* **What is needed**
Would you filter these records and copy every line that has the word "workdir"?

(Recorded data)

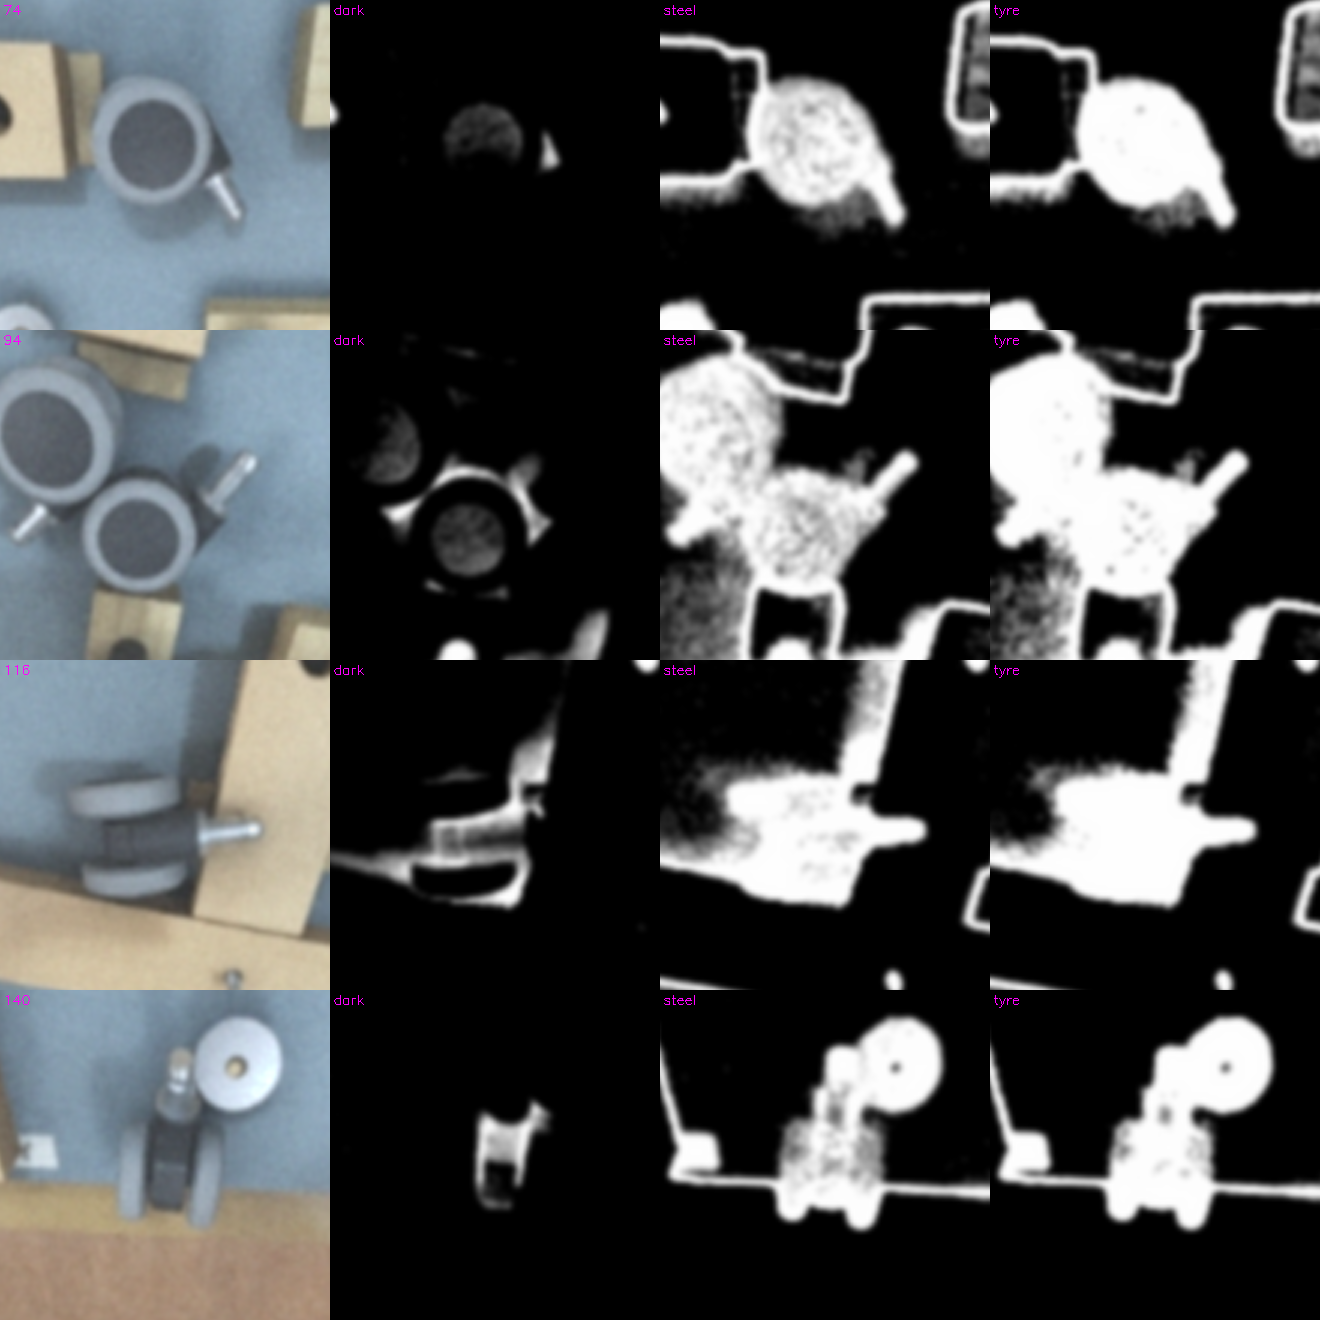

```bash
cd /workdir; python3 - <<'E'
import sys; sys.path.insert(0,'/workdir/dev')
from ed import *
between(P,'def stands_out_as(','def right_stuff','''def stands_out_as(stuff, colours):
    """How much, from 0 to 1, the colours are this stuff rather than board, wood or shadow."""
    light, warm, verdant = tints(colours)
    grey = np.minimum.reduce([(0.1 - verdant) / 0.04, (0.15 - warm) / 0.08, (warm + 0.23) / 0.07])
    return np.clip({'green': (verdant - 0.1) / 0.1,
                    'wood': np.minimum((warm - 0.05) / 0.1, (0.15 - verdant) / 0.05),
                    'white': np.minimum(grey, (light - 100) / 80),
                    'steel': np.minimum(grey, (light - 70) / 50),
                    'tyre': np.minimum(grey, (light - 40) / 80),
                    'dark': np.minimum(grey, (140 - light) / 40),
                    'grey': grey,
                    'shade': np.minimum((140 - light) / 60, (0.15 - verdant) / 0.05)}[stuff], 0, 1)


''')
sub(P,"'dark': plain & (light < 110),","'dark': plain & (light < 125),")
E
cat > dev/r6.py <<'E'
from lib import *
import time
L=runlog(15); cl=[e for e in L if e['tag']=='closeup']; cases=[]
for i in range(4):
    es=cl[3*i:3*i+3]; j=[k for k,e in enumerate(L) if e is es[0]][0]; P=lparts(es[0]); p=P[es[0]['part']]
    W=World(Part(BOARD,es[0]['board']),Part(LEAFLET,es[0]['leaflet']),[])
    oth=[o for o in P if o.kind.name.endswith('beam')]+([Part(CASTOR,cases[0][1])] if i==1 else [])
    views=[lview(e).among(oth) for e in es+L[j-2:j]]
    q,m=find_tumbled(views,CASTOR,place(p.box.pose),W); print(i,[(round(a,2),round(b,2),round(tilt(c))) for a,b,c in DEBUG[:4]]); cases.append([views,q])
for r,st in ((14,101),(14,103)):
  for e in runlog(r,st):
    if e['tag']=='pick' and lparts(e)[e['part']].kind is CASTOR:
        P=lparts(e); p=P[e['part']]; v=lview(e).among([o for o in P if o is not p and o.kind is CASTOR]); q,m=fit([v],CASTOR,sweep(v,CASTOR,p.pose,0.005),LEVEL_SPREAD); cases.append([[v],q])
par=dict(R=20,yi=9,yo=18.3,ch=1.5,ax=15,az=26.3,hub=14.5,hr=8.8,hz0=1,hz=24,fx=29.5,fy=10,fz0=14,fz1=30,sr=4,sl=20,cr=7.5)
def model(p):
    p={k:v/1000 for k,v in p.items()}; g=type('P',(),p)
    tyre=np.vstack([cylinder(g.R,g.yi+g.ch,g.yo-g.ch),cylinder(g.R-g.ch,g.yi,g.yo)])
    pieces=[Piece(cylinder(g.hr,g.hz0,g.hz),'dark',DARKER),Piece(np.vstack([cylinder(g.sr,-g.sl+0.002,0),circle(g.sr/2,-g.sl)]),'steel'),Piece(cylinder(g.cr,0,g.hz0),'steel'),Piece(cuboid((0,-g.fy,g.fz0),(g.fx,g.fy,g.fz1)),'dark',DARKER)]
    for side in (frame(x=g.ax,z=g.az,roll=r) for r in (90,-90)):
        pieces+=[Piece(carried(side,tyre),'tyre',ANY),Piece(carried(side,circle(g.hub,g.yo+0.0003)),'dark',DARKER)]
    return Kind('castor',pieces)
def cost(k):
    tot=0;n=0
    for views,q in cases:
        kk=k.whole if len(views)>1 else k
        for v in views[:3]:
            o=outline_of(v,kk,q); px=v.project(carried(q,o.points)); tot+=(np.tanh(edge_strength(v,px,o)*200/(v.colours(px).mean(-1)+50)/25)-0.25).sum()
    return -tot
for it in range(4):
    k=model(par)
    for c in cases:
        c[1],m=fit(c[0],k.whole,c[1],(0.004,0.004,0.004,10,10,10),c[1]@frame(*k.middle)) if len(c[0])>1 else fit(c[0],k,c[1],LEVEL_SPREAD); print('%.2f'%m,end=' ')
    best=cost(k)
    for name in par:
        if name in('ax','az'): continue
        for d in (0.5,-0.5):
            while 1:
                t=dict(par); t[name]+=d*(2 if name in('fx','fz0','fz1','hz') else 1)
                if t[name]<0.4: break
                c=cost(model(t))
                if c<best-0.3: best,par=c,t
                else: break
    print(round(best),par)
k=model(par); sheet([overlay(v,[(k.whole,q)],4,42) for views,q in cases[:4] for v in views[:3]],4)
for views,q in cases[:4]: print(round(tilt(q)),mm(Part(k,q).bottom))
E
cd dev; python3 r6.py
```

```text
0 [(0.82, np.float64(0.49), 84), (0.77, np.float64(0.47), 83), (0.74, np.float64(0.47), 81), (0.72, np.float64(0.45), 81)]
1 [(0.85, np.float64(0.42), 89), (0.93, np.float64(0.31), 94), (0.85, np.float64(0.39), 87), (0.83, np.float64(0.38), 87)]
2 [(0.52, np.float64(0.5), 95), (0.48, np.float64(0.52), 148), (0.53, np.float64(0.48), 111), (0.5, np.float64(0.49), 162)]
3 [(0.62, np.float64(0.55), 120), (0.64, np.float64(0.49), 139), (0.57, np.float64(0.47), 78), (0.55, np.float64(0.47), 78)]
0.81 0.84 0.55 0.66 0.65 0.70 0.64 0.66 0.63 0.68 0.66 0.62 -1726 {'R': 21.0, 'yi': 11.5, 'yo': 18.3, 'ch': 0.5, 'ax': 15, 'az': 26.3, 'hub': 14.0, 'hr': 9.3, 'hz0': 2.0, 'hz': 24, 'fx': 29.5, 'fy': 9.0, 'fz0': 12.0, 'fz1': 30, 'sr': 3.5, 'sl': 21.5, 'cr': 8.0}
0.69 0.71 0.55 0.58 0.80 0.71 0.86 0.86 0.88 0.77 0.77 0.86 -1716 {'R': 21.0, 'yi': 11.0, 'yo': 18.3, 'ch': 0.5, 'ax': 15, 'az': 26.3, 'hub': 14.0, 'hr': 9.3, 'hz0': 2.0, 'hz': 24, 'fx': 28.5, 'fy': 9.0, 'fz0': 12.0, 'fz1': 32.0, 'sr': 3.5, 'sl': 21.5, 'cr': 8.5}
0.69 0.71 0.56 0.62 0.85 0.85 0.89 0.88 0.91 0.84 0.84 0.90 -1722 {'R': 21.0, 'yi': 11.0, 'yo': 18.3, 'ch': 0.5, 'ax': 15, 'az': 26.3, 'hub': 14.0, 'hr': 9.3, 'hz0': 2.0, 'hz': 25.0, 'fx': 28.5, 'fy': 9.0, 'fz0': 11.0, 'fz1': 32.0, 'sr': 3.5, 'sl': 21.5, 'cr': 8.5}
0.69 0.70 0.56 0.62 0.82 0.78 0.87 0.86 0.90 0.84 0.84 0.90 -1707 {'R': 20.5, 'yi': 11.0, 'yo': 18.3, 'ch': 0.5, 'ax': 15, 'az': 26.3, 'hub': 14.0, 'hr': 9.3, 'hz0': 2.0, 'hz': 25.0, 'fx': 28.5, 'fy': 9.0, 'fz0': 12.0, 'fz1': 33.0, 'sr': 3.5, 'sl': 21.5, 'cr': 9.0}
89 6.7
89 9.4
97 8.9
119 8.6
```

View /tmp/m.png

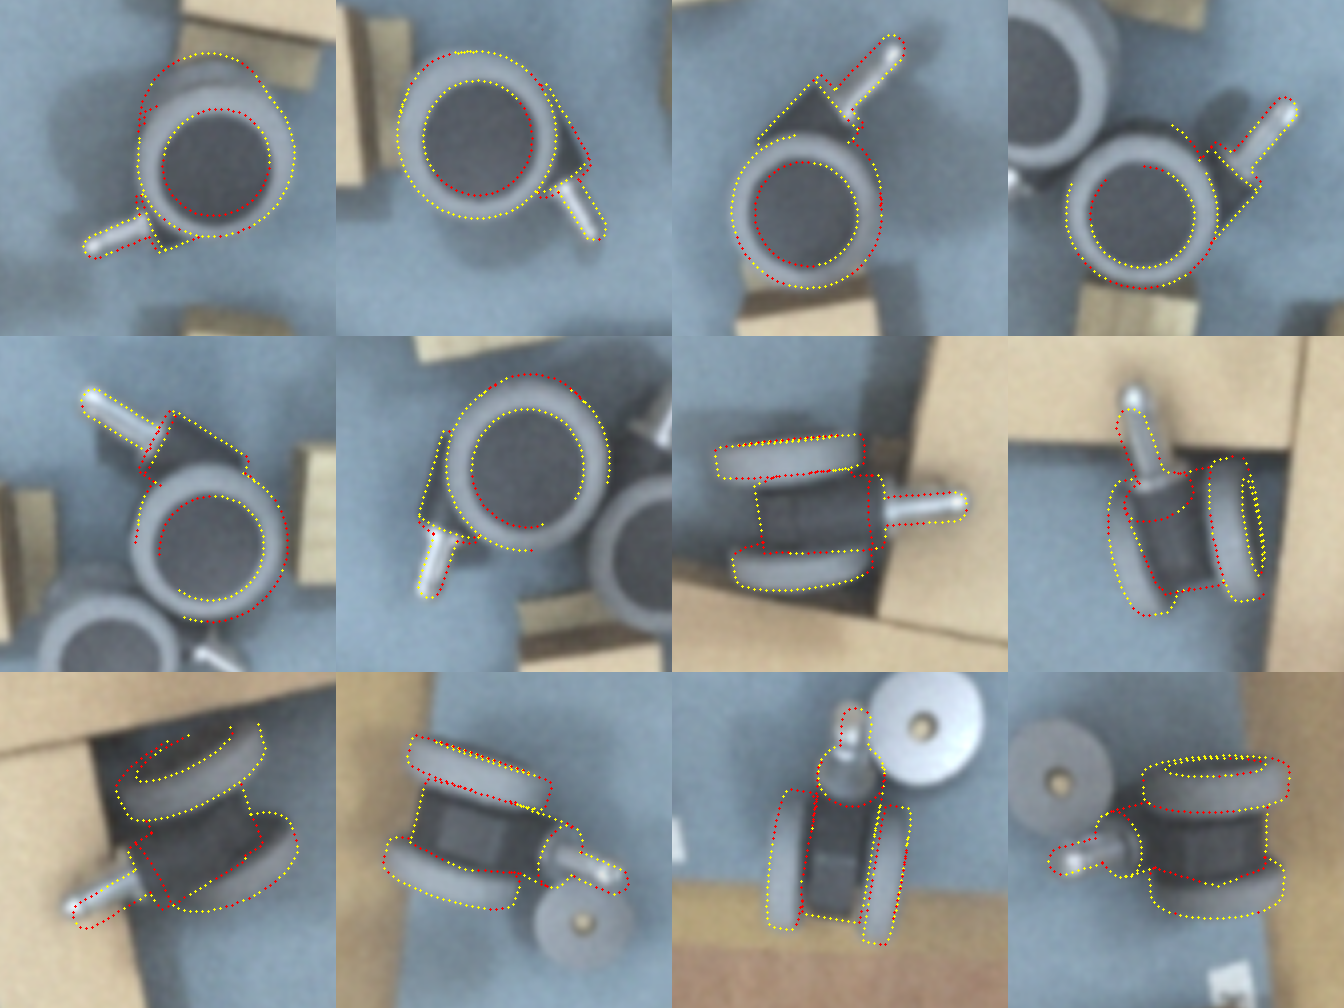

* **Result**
cd /workdir; python3 - <<'E'
import sys; sys.path.insert(0,'/workdir/dev')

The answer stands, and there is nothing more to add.